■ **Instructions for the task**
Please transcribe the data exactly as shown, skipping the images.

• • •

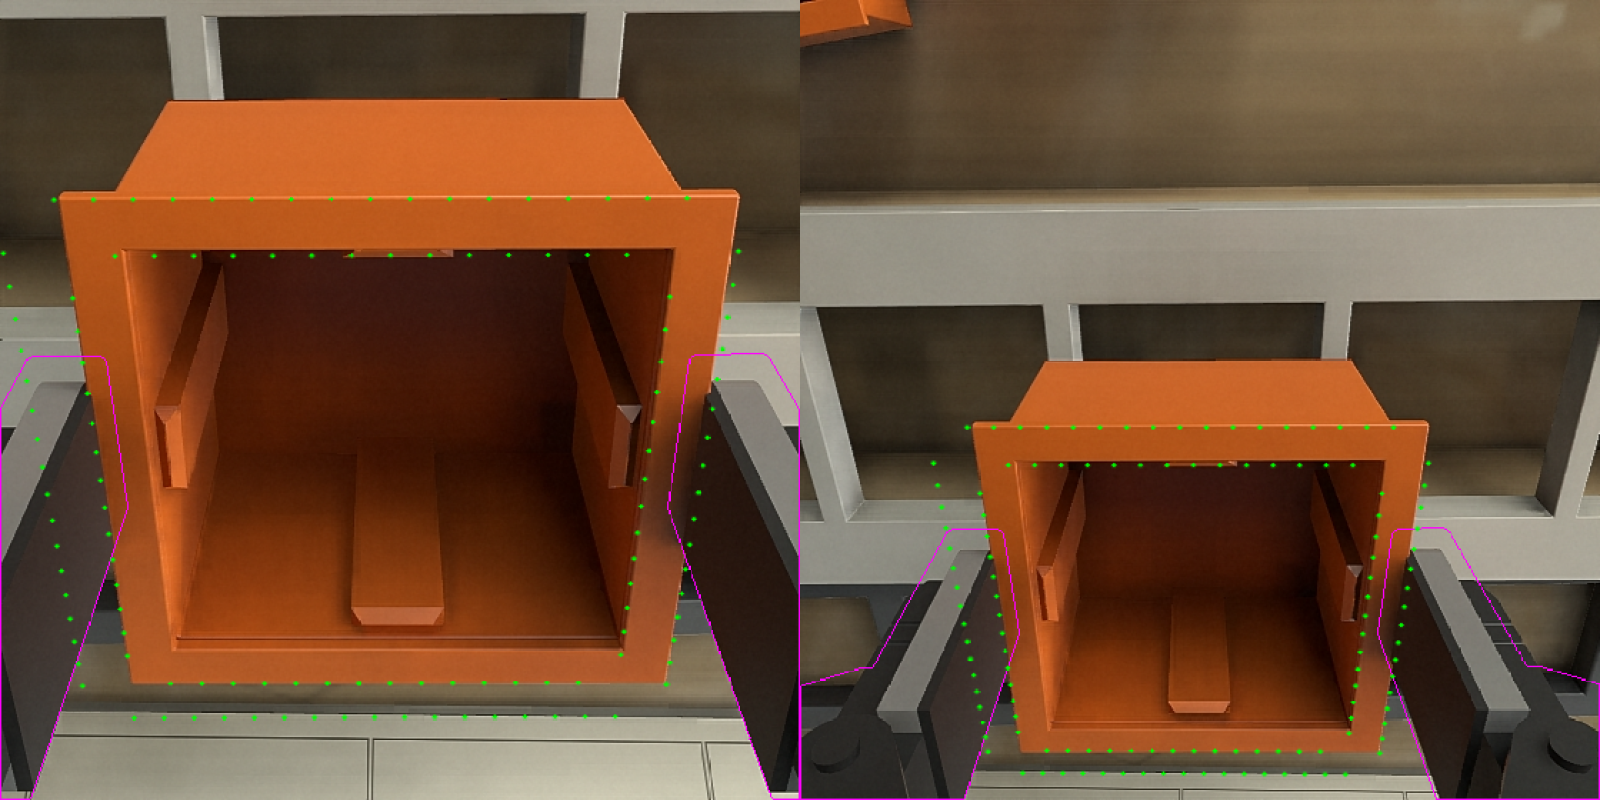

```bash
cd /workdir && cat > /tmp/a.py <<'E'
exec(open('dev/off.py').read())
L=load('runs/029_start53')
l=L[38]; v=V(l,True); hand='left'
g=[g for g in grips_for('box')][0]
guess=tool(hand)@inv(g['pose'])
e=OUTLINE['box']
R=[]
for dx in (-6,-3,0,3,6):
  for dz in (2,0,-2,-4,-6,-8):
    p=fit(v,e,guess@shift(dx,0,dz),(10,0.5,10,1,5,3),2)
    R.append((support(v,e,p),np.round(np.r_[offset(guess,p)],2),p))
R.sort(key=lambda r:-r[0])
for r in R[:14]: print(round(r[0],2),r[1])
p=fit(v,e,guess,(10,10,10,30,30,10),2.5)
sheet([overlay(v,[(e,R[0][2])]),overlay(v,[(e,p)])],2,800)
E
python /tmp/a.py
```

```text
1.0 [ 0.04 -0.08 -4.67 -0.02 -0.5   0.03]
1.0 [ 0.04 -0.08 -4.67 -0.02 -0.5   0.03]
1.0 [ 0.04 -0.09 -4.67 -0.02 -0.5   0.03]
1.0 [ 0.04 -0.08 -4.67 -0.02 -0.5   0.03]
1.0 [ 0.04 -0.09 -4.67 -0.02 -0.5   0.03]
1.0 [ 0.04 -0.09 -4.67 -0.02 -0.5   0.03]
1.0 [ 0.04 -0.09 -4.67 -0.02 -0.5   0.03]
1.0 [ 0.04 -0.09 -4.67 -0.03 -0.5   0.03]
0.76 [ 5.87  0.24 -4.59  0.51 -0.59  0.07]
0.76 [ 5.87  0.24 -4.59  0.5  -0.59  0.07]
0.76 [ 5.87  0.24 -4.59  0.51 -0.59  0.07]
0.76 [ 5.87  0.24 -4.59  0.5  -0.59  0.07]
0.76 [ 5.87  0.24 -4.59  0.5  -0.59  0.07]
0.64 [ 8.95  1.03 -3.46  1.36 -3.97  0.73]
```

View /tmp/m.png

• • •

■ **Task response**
```bash
cd /workdir && cat > /tmp/a.py <<'E'
exec(open('dev/off.py').read())
L=load('runs/029_start53')
l=L[38]; v=V(l,True); hand='left'
g=[g for g in grips_for('box')][0]
guess=tool(hand)@inv(g['pose'])
e=OUTLINE['box']
R=[]
for dx in (-6,-3,0,3,6):
  for dz in (2,0,-2,-4,-6,-8):
    p=fit(v,e,guess@shift(dx,0,dz),(10,0.5,10,1,5,3),2)
    R.append((support(v,e,p),np.round(np.r_[offset(guess,p)],2),p))
R.sort(key=lambda r:-r[0])
for r in R[:14]: print(round(r[0],2),r[1])
p=fit(v,e,guess,(10,10,10,30,30,10),2.5)
sheet([overlay(v,[(e,R[0][2])]),overlay(v,[(e,p)])],2,800)
E
python /tmp/a.py
```

```text
1.0 [ 0.04 -0.08 -4.67 -0.02 -0.5   0.03]
1.0 [ 0.04 -0.08 -4.67 -0.02 -0.5   0.03]
1.0 [ 0.04 -0.09 -4.67 -0.02 -0.5   0.03]
1.0 [ 0.04 -0.08 -4.67 -0.02 -0.5   0.03]
1.0 [ 0.04 -0.09 -4.67 -0.02 -0.5   0.03]
1.0 [ 0.04 -0.09 -4.67 -0.02 -0.5   0.03]
1.0 [ 0.04 -0.09 -4.67 -0.02 -0.5   0.03]
1.0 [ 0.04 -0.09 -4.67 -0.03 -0.5   0.03]
0.76 [ 5.87  0.24 -4.59  0.51 -0.59  0.07]
0.76 [ 5.87  0.24 -4.59  0.5  -0.59  0.07]
0.76 [ 5.87  0.24 -4.59  0.51 -0.59  0.07]
0.76 [ 5.87  0.24 -4.59  0.5  -0.59  0.07]
0.76 [ 5.87  0.24 -4.59  0.5  -0.59  0.07]
0.64 [ 8.95  1.03 -3.46  1.36 -3.97  0.73]
```

View /tmp/m.png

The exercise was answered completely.